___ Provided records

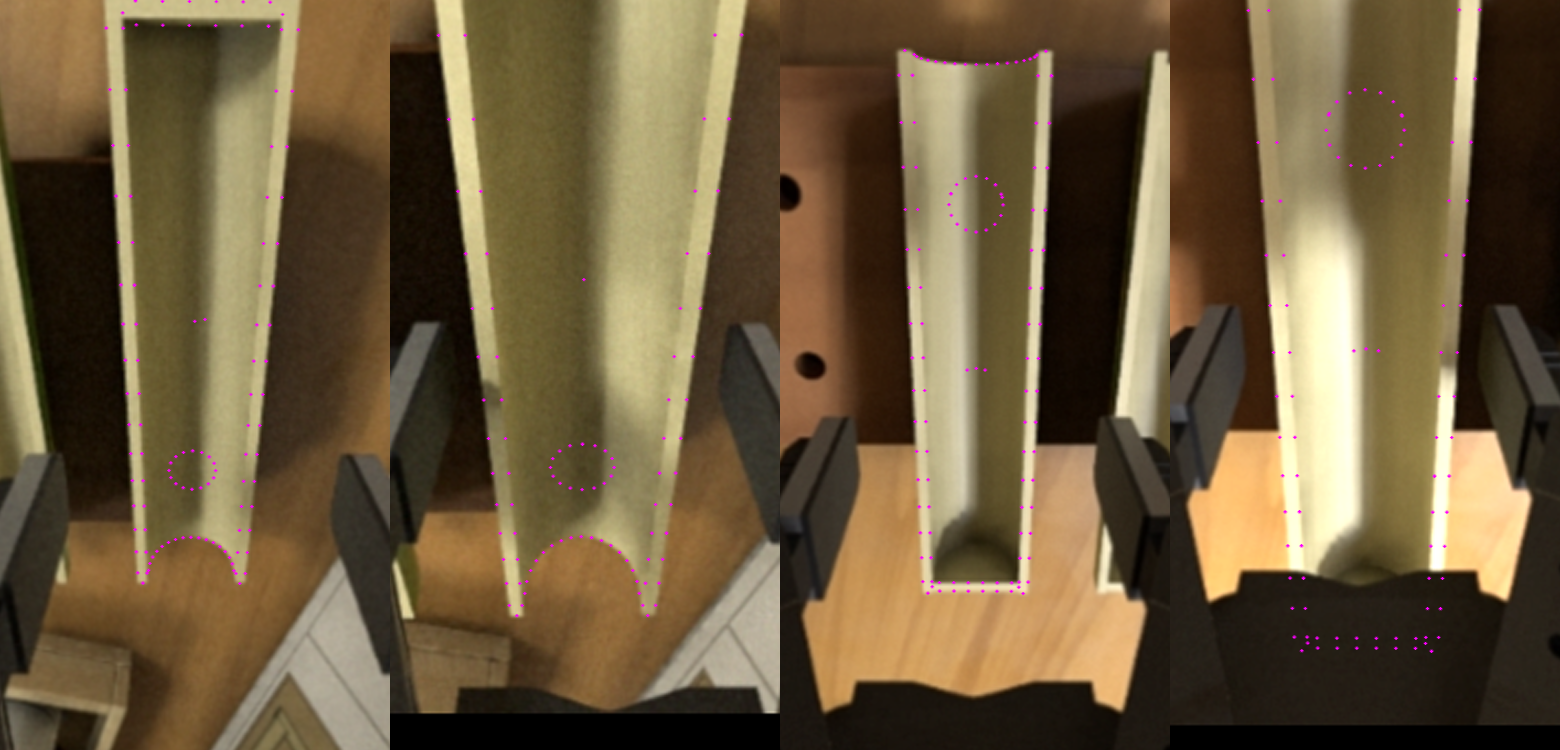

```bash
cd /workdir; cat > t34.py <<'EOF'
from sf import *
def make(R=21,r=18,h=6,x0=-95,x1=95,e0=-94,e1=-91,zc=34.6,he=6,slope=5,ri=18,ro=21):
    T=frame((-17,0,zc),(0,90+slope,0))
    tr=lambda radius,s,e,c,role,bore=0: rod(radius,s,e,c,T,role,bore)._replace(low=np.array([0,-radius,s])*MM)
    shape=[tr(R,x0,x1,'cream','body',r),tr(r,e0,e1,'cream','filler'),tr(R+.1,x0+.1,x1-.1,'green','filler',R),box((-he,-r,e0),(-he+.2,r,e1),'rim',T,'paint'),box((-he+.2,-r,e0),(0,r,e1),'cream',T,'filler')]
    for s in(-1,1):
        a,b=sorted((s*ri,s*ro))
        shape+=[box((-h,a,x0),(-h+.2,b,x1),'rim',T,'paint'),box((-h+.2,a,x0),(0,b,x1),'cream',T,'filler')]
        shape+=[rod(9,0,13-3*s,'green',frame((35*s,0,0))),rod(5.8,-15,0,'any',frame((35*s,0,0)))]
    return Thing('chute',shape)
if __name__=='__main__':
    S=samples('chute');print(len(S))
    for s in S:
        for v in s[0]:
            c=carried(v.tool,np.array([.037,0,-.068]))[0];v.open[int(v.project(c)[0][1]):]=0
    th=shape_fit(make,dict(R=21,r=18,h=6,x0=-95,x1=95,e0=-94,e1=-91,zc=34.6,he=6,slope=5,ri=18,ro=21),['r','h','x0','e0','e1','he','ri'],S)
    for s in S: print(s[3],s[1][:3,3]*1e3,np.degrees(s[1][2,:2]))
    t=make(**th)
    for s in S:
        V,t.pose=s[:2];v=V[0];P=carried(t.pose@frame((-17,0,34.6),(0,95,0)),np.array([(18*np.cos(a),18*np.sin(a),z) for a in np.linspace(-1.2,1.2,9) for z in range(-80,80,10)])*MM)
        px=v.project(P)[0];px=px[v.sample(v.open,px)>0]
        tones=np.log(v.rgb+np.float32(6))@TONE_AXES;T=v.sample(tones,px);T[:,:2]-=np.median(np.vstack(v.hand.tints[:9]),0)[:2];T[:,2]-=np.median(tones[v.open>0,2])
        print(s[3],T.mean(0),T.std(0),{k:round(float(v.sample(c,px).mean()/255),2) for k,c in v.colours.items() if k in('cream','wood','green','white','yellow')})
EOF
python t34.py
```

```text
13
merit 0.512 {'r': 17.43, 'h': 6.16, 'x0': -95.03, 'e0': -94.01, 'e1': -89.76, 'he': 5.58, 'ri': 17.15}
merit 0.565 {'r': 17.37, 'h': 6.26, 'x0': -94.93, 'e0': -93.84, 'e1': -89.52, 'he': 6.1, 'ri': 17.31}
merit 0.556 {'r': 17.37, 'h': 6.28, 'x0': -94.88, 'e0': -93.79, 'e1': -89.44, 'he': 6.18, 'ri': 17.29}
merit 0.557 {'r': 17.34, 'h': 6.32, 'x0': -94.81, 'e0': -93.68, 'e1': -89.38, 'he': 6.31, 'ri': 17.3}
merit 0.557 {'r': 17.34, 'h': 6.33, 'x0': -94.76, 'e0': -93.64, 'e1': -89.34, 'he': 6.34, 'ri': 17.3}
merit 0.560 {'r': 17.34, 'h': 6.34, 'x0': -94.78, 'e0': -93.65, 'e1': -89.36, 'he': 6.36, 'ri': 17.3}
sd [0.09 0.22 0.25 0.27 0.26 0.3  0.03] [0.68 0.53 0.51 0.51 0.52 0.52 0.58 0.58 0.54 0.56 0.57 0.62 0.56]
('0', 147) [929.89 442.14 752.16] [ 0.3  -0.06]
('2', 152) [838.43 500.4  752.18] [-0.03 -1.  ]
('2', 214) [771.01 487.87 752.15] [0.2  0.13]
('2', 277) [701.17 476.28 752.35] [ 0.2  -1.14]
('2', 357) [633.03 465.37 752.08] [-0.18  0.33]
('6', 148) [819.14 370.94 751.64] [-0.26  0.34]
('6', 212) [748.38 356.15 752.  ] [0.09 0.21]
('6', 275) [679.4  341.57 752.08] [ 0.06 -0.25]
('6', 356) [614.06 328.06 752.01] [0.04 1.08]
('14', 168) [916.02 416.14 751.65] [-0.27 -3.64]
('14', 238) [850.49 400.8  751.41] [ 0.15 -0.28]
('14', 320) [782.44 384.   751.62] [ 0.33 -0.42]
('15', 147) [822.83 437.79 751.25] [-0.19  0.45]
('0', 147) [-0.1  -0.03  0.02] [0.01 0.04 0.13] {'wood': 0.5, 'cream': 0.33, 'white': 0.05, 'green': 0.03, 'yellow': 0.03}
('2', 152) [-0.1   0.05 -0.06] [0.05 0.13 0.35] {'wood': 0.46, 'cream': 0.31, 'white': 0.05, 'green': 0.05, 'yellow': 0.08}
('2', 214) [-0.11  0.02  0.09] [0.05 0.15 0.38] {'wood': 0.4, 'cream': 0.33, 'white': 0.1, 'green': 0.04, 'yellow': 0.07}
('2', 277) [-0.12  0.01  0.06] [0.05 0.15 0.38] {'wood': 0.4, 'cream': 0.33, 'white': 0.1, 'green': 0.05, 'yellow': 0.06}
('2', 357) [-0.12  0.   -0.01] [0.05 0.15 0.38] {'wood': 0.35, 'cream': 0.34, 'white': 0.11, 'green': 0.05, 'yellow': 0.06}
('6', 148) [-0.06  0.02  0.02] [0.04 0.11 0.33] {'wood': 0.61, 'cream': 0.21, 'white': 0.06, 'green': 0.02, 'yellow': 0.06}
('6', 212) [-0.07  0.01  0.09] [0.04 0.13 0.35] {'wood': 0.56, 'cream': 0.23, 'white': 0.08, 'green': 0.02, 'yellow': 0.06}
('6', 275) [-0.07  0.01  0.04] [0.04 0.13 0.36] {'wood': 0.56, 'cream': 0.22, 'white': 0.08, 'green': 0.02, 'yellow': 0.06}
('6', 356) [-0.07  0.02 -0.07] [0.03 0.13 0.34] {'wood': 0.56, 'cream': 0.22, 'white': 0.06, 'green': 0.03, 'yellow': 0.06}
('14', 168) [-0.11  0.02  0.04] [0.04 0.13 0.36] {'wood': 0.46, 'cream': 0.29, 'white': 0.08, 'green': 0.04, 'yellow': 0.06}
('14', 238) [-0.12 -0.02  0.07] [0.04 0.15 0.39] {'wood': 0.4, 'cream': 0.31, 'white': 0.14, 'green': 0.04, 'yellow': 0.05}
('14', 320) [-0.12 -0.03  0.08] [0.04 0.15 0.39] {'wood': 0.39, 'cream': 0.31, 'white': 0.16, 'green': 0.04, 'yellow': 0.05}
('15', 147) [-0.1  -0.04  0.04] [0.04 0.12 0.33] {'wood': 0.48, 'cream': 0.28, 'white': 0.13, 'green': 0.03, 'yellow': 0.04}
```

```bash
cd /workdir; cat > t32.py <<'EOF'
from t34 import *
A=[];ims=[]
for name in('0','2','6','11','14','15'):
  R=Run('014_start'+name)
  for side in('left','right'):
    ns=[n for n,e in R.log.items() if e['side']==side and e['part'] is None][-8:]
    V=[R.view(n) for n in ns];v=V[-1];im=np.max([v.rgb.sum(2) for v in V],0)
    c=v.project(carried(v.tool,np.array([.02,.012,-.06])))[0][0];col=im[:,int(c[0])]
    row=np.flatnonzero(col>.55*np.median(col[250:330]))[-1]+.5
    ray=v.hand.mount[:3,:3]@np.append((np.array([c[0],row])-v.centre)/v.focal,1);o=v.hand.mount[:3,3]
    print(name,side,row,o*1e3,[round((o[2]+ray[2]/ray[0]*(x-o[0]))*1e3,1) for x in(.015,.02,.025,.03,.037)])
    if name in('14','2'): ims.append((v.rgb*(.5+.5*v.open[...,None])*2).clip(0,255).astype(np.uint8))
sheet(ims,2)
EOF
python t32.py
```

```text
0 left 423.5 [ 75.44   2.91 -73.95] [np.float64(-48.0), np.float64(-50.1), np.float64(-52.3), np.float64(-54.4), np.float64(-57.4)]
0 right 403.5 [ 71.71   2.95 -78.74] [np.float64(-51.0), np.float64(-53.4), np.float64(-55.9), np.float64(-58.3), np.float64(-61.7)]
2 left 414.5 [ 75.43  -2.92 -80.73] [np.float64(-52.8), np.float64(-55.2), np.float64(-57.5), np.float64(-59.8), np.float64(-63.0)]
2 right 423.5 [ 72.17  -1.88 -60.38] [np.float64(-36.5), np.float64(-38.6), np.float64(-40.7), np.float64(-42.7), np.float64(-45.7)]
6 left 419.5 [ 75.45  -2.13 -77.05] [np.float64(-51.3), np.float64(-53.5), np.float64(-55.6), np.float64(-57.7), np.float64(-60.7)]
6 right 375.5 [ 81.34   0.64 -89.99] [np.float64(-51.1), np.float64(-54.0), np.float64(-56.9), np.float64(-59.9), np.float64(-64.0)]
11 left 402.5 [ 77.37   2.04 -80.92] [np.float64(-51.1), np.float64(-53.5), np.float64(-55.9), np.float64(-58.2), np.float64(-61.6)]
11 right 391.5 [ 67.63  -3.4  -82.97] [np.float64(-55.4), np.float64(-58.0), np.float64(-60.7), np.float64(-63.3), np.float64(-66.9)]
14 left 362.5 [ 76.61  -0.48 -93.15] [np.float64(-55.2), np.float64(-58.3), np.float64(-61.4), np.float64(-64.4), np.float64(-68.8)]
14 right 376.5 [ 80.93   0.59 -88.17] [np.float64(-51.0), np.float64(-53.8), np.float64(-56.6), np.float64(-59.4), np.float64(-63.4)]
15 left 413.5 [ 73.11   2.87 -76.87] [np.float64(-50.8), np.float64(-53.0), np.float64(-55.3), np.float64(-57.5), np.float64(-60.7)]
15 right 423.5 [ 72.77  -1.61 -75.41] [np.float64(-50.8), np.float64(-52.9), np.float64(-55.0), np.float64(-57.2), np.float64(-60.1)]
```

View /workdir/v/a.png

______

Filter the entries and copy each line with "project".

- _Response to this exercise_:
            c=carried(v.tool,np.array([.037,0,-.068]))[0];v.open[int(v.project(c)[0][1]):]=0
        px=v.project(P)[0];px=px[v.sample(v.open,px)>0]
    c=v.project(carried(v.tool,np.array([.02,.012,-.06])))[0][0];col=im[:,int(c[0])]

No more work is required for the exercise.